И он играл. Чуть потише, чем обычно, но внятно и правдиво. Ребята, уходя и не уходя со сцены, собирались в кулисах. Они помнят до сих пор, что, когда Гаэтан Заблудовского сказал своё «Но трижды прекрасна жизнь», глаза у них были на мокром месте.
Подошли к «майским календам» и песне Гаэтана. Его пошатывало, и, обнимая за плечи, я осторожно вывел его вперёд.
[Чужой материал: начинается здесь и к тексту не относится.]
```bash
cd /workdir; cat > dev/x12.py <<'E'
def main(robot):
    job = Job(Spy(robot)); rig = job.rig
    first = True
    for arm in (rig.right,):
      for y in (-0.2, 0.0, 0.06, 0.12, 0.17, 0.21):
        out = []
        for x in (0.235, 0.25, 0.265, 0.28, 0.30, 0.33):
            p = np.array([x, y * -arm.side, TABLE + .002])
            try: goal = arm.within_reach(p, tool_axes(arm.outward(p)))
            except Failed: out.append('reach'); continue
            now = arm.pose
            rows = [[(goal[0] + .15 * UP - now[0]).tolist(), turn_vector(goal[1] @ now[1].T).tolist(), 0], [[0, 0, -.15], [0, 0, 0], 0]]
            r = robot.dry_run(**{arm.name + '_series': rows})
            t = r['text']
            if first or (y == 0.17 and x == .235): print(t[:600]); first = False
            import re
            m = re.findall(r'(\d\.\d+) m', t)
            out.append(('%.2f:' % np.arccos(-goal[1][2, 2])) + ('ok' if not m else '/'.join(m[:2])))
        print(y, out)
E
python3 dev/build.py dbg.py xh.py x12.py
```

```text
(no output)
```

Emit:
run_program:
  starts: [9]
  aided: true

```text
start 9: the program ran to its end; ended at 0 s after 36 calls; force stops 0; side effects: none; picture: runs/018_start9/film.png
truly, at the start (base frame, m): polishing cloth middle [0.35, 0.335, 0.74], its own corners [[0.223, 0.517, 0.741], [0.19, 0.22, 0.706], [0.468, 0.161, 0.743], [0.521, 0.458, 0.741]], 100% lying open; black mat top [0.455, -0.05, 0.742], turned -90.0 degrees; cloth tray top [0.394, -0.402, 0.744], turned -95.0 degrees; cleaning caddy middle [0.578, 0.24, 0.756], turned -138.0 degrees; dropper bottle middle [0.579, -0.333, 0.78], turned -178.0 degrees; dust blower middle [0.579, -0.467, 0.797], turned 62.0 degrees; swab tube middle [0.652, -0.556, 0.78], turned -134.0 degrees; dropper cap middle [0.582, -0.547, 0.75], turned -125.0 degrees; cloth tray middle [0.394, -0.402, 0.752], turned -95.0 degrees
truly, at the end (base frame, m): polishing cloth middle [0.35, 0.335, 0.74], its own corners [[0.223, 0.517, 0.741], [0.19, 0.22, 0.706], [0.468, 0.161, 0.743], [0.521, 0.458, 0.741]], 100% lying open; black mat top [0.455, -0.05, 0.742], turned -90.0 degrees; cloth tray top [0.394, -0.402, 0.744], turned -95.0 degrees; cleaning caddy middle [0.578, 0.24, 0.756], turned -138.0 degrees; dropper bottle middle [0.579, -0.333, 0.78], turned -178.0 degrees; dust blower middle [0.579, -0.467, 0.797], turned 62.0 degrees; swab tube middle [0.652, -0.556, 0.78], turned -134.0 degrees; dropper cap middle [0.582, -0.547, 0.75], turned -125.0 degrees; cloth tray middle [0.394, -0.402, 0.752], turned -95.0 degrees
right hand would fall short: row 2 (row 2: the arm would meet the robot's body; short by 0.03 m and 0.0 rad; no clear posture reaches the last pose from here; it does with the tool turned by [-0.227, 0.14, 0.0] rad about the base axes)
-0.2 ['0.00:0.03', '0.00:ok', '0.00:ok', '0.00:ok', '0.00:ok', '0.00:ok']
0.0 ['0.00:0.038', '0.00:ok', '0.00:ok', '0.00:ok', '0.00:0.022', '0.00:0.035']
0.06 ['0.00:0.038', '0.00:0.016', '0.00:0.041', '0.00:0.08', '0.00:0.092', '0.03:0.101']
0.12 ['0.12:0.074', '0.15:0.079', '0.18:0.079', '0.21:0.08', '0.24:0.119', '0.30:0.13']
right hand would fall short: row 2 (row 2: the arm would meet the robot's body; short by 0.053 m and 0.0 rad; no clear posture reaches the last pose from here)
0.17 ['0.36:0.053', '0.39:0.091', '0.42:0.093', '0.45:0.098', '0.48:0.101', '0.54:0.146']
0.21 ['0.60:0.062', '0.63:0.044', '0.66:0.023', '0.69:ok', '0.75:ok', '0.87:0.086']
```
Песню Странника он читал тихо и бескрасочно, словно находясь на границе миров. «Мчится мгновенный век, / Снится блаженный брег!» Это был его последний выход в спектакле и в жизни.
«Мира восторг беспредельный / Сердцу певучему дан. / В путь роковой и бесцельный / Шумный зовёт океан…»
Я отвозил его до дому, и всю дорогу к себе слышал его голос: «Всюду беда и утраты… / Что тебя ждёт впереди?.. / Ставь же свой парус косматый, / Меть свои крепкие латы / Знаком креста на груди!..»
На следующий день в тот же институт его должен был отвезти театральный водитель, но Заблудовский поехал сам на городском транспорте.